For instance, I never realized how much birds sing after a violent thunderstorm. It’s uncanny. Or that my first vision of spring flowers would be an overwhelmingly full street of cherry blossoms on a dreary day. Or that suddenly I can throw clutter away that I never ever could before. Or that the most unexpected things will make me laugh. Or make me cry.

Or that I’d find myself here in my bank, sitting across from one of the managers in his office. I had come in after making a deposit at the drive-through teller to make sure I could pay a bill, because one of my big fears are my limited finances. But I had to do this right after a painful argument at home that left me feeling shredded. I sat in the car for what felt like forever before I calmed down enough to start it and drive over.

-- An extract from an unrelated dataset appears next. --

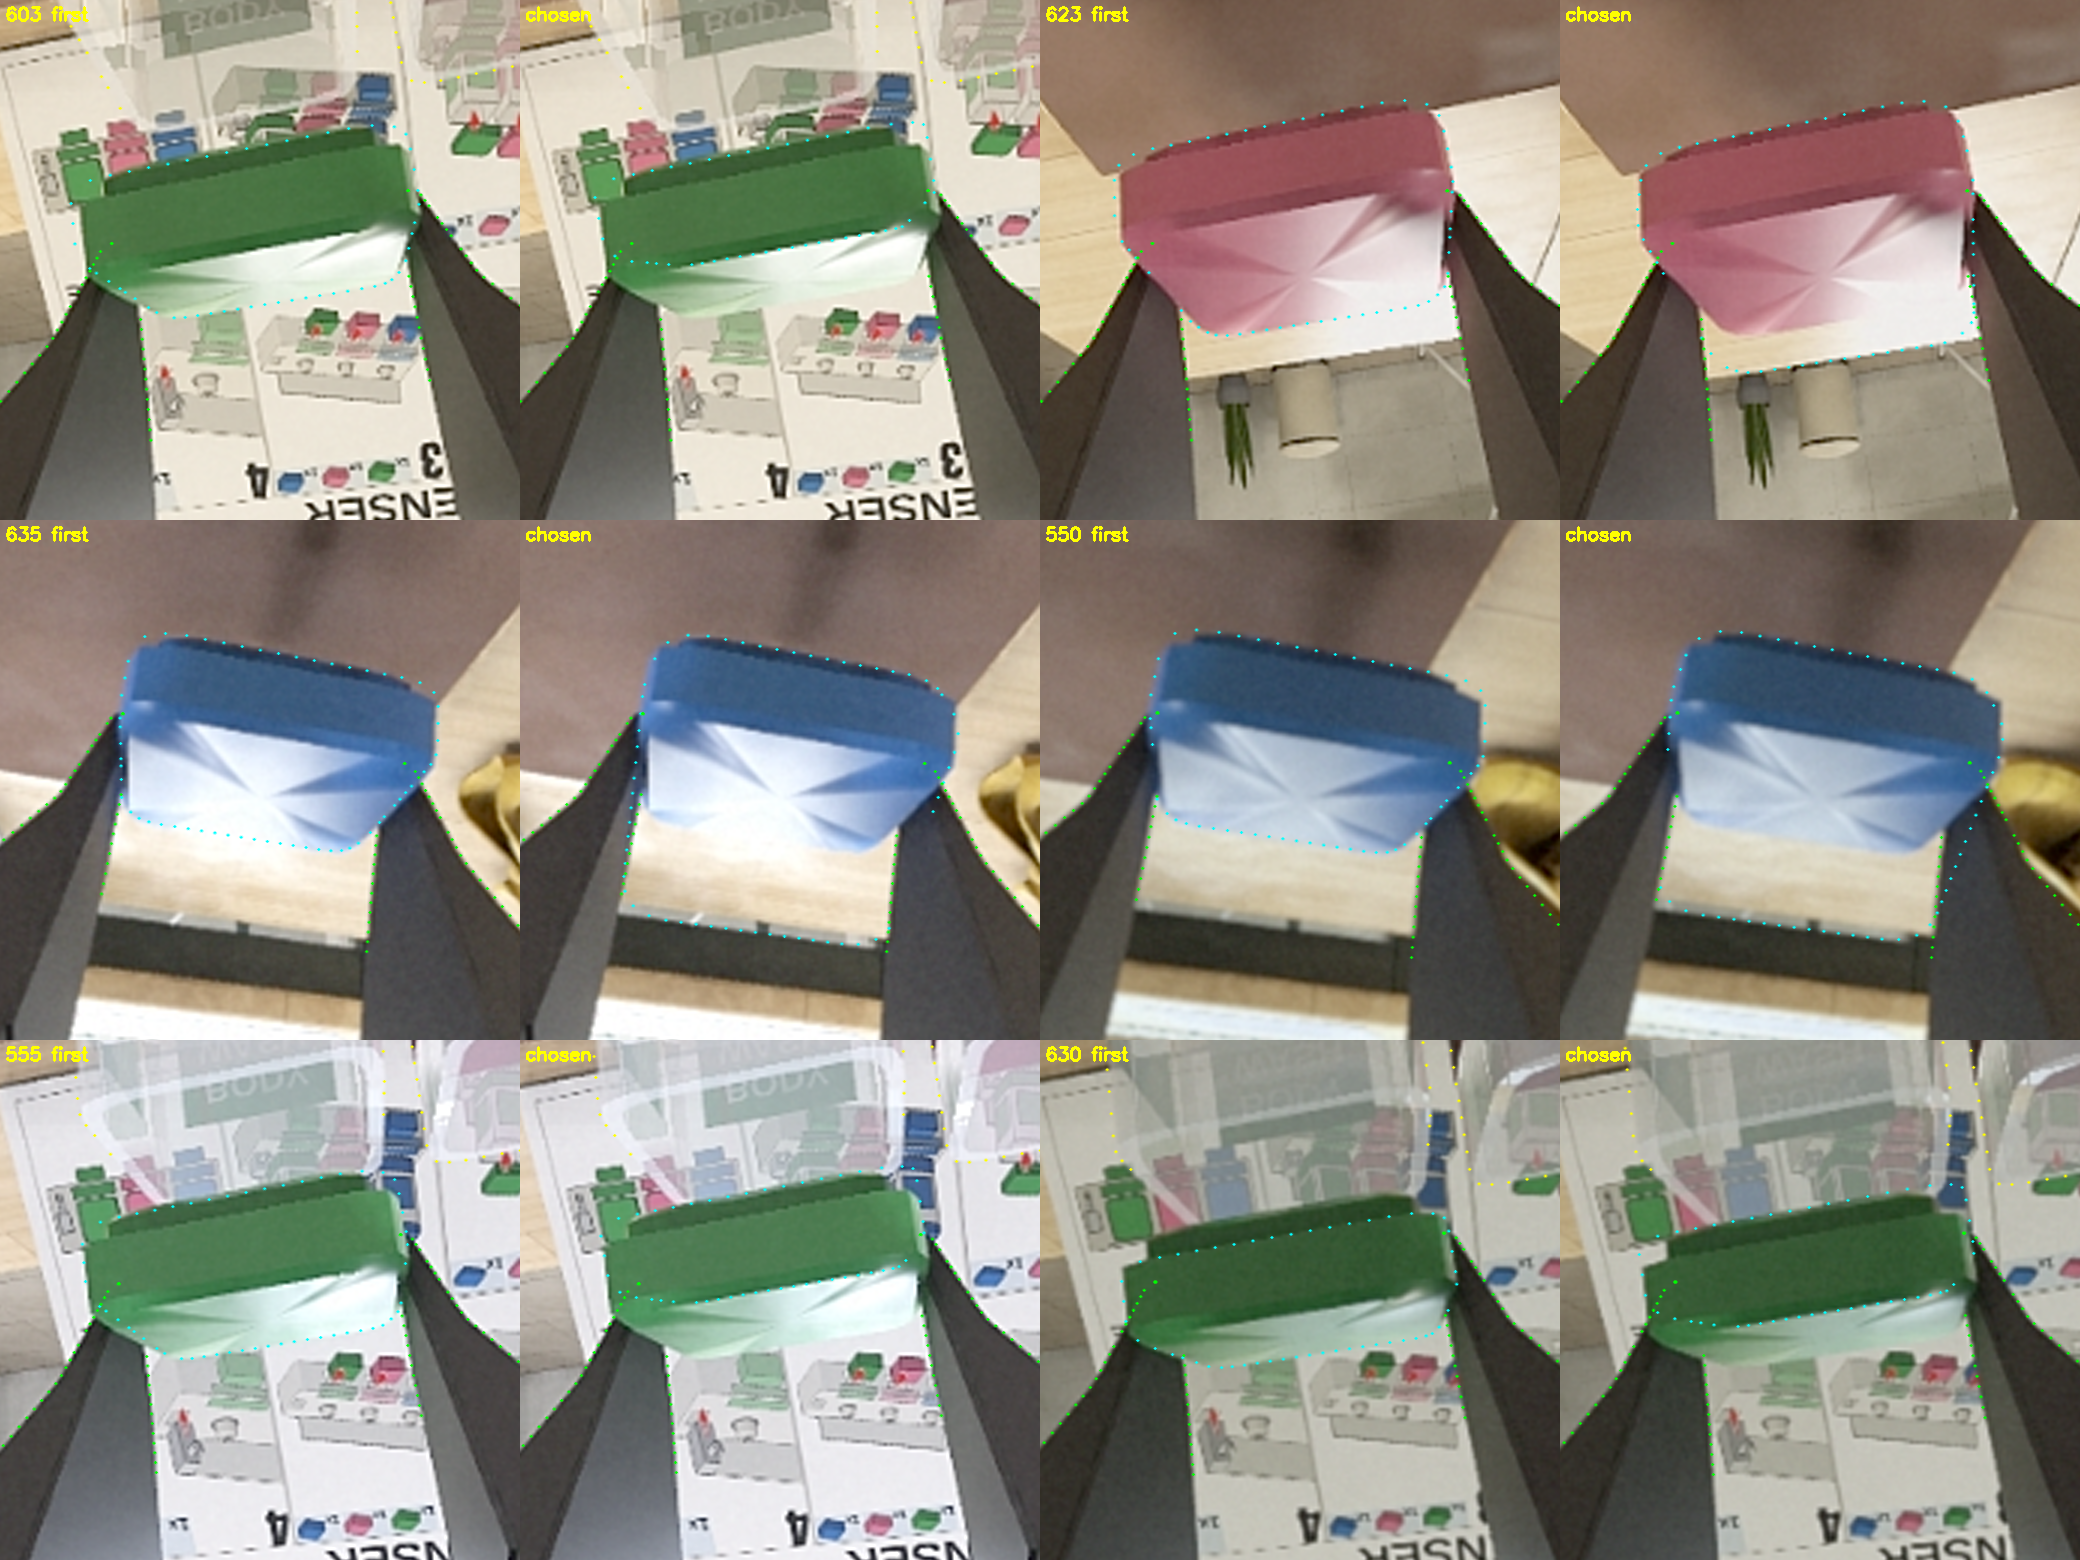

He was a nice guy, very friendly, and could easily give me the answers I was looking for. I mentioned off-handedly that it was a hospital bill, and then motioned to my hat covering my hairless head, and he immediately seemed to get it. He said to me, “you know, you can just pay them a few bucks a month until you pay it off, they can’t charge interest or put you into collections” He explained that though all other medical bills do have to be paid on time or there are repercussions, by law hospitals can’t do that if you pay an amount each month. I asked him how he knows this and he told me he’d been doing it for years. He then went on to tell me he had two brain tumors, that they’re benign now but could always come back, and that he’s on drugs and treatments for various other chronic conditions. He told me he has one bill that goes back three years, he was sending them ten dollars a month, and then said, smiling, “yeah, it’s almost paid off.” A manager in a bank.

He then starts telling me more about his illnesses, about his family – a wife who was just laid off but is looking now to go back to school, a six-year-old daughter with medical issues of her own, and his mother who just passed after a long battle with cancer. I am just tearing up hearing him talk. And here’s the thing: no anger in his voice, no fear, no regret. Sadness yes, but also gratitude for all the good things in his life. And when I tell him how touched I am, not only by his story but by his attitude, it makes me feel so good because I’d just come from a difficult confrontation and had been feeling so torn up, and to hear how he talked was just inspiring. And he tells me what I had been working so hard to tell myself, that all the reassuring people in my life had also been showing and telling me – and maybe even the not-so-reassuring people, too, in their own way – that I am good and deserve good things, and that I’ll be okay – and to allow the fear, but to focus on what’s hopeful and encouraging. Not to diminish any support I’ve gotten elsewhere, but here it is coming from a total stranger at a moment when I’m feeling at my worst. And as we say good-bye and he gives me his card, we give each other a big hug.

And I’m still thinking, maybe angels still don’t exist, at least not in a discernible form. But maybe they show up to give us those amazing moments that have no other explanation.